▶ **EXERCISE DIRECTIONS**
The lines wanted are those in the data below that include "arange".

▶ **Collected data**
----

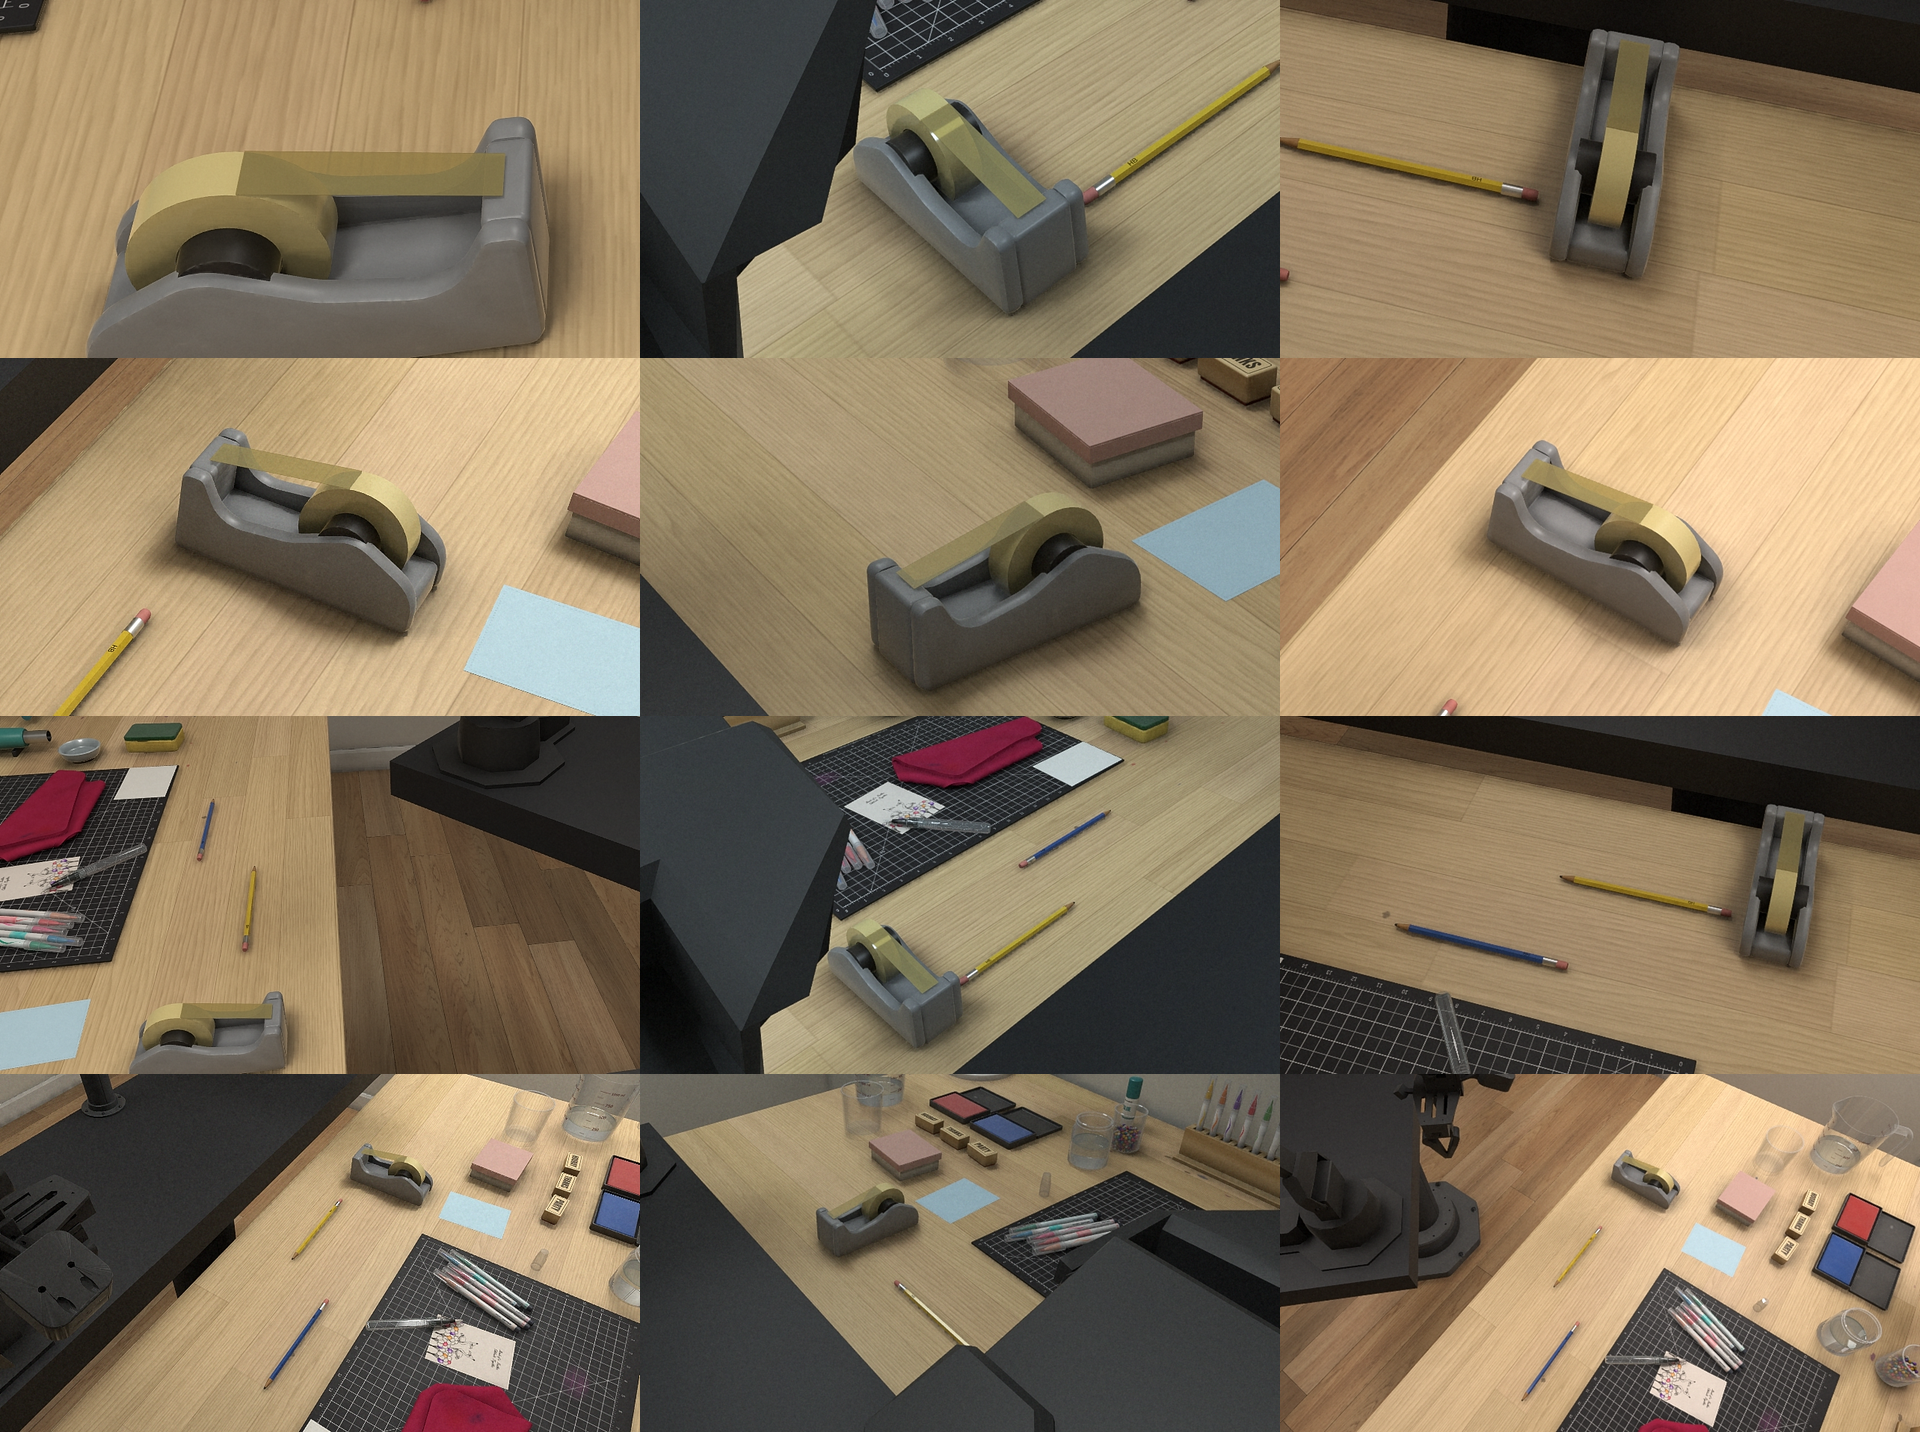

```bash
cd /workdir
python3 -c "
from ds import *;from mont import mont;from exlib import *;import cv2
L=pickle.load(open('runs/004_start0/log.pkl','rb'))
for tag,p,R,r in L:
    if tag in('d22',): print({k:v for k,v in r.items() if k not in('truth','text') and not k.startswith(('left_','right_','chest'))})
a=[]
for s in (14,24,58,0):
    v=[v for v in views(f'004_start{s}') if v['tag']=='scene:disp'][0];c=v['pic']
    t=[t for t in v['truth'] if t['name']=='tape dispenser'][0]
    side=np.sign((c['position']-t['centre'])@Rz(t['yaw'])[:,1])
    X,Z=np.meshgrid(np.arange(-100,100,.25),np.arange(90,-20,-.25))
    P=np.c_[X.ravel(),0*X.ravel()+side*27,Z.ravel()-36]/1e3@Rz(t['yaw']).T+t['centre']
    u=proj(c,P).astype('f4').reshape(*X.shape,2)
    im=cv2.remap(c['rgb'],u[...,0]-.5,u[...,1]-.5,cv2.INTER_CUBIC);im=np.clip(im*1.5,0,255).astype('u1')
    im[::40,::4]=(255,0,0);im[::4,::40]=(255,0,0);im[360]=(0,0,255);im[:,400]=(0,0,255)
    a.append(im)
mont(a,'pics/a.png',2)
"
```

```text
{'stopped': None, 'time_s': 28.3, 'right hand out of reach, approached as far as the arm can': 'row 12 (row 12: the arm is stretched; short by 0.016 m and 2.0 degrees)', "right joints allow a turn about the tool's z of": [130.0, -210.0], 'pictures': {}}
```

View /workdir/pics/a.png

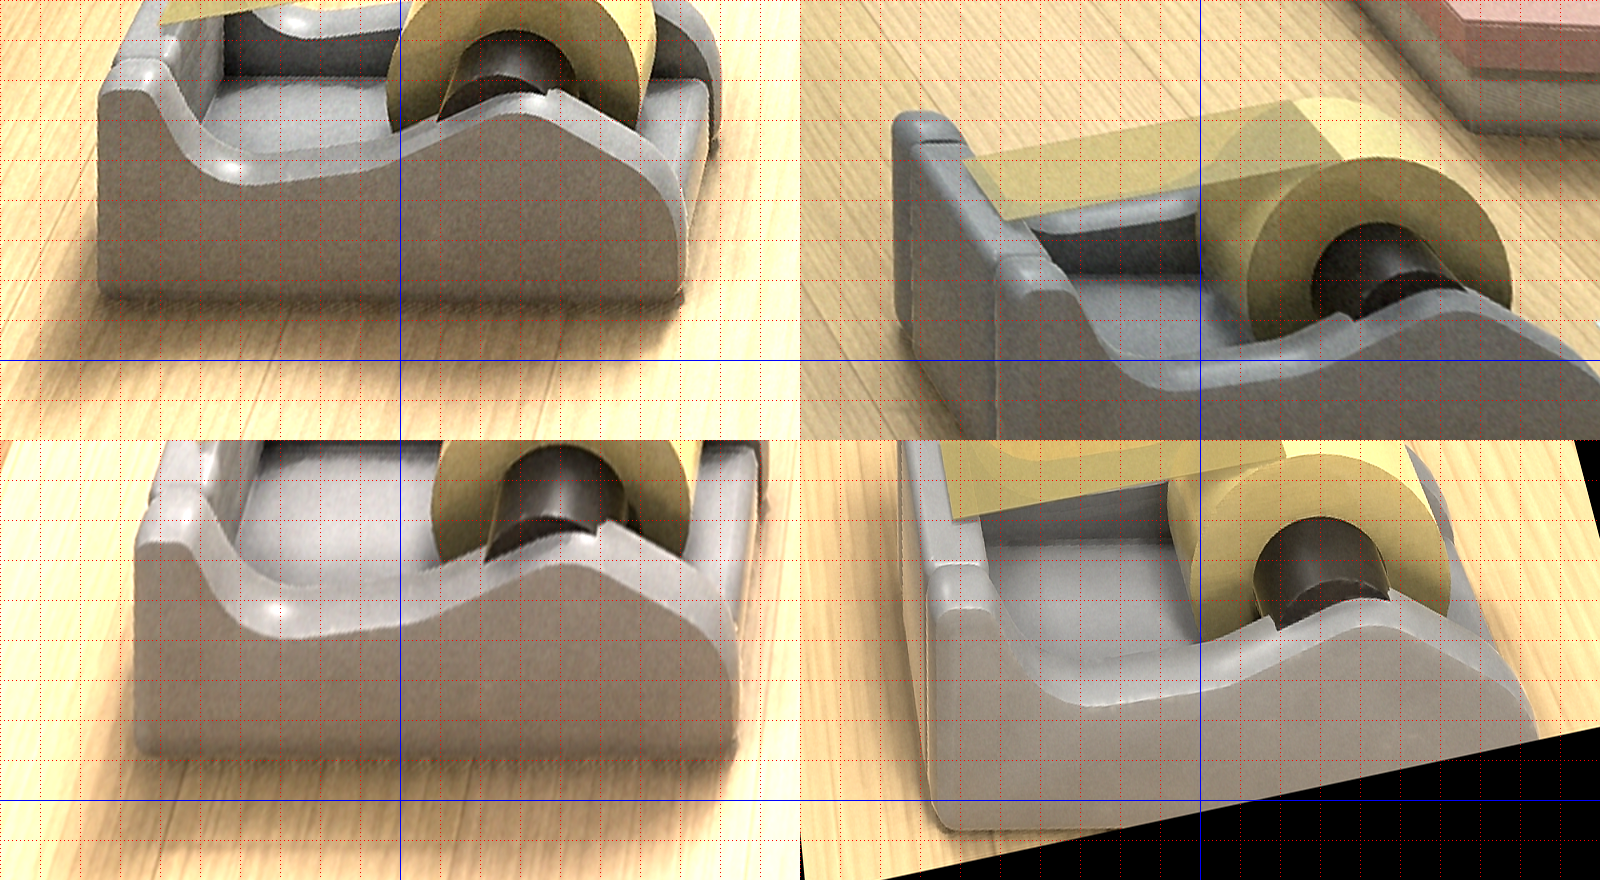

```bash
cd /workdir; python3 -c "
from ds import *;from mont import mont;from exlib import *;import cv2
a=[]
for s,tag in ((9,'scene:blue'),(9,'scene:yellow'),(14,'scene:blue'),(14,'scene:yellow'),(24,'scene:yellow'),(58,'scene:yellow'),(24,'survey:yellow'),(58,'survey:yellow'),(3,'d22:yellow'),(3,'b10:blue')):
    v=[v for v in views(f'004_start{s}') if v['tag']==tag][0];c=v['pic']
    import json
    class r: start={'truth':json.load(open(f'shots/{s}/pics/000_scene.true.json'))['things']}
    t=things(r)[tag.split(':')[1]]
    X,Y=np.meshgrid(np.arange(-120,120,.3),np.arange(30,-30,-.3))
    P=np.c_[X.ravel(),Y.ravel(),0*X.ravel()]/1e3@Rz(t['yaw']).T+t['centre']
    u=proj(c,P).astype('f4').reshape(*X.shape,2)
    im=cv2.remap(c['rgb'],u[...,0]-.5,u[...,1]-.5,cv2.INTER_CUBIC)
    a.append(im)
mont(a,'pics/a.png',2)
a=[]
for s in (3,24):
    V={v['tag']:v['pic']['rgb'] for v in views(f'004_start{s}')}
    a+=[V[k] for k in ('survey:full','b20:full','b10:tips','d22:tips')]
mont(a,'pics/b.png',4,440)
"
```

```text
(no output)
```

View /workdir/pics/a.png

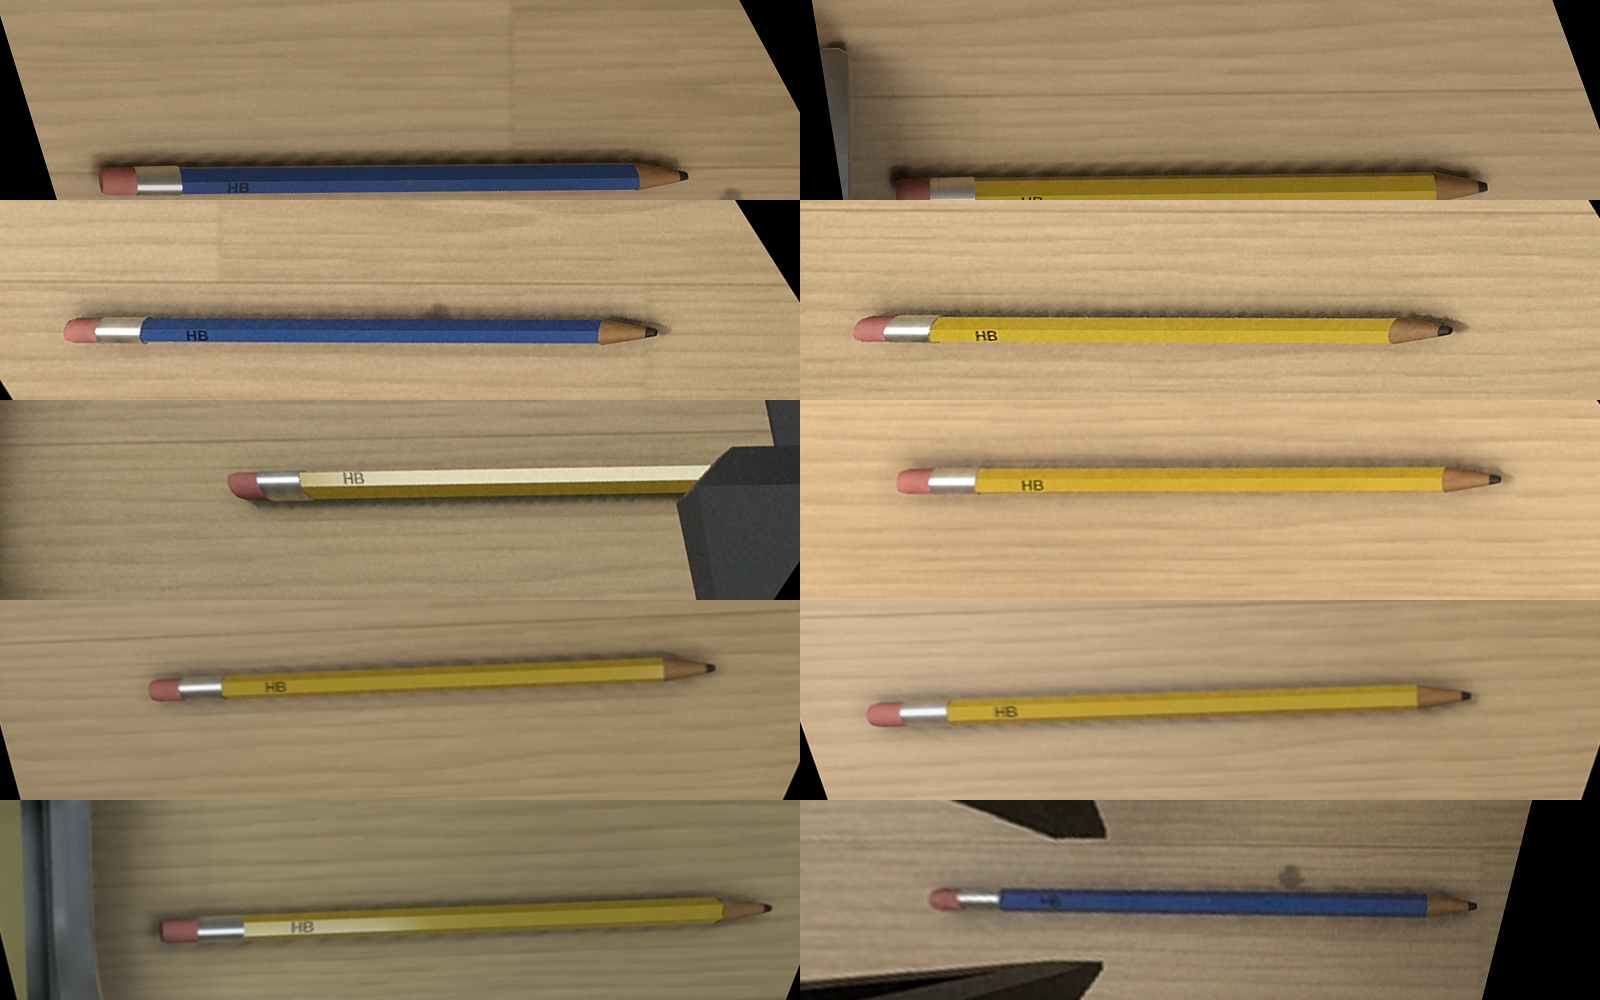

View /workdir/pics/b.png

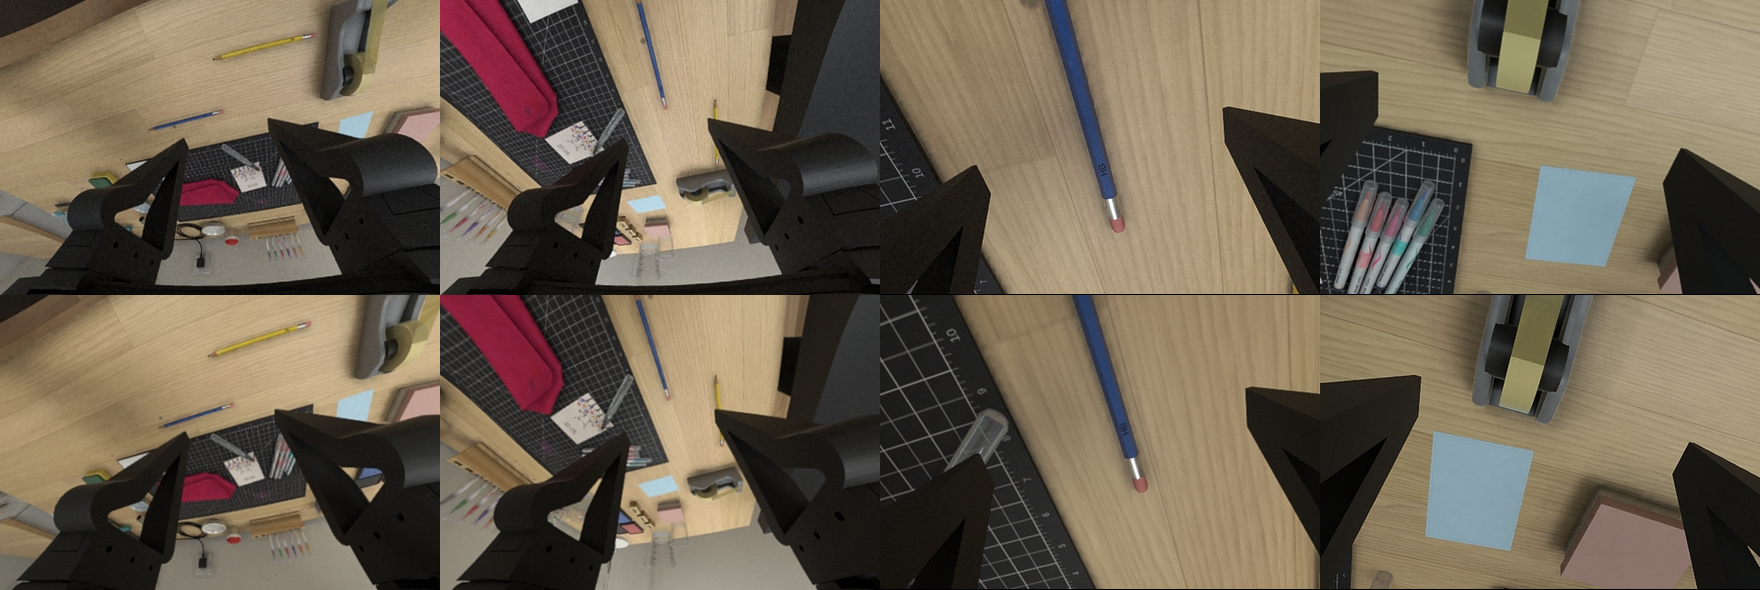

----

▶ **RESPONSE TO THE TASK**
    X,Z=np.meshgrid(np.arange(-100,100,.25),np.arange(90,-20,-.25))
    X,Y=np.meshgrid(np.arange(-120,120,.3),np.arange(30,-30,-.3))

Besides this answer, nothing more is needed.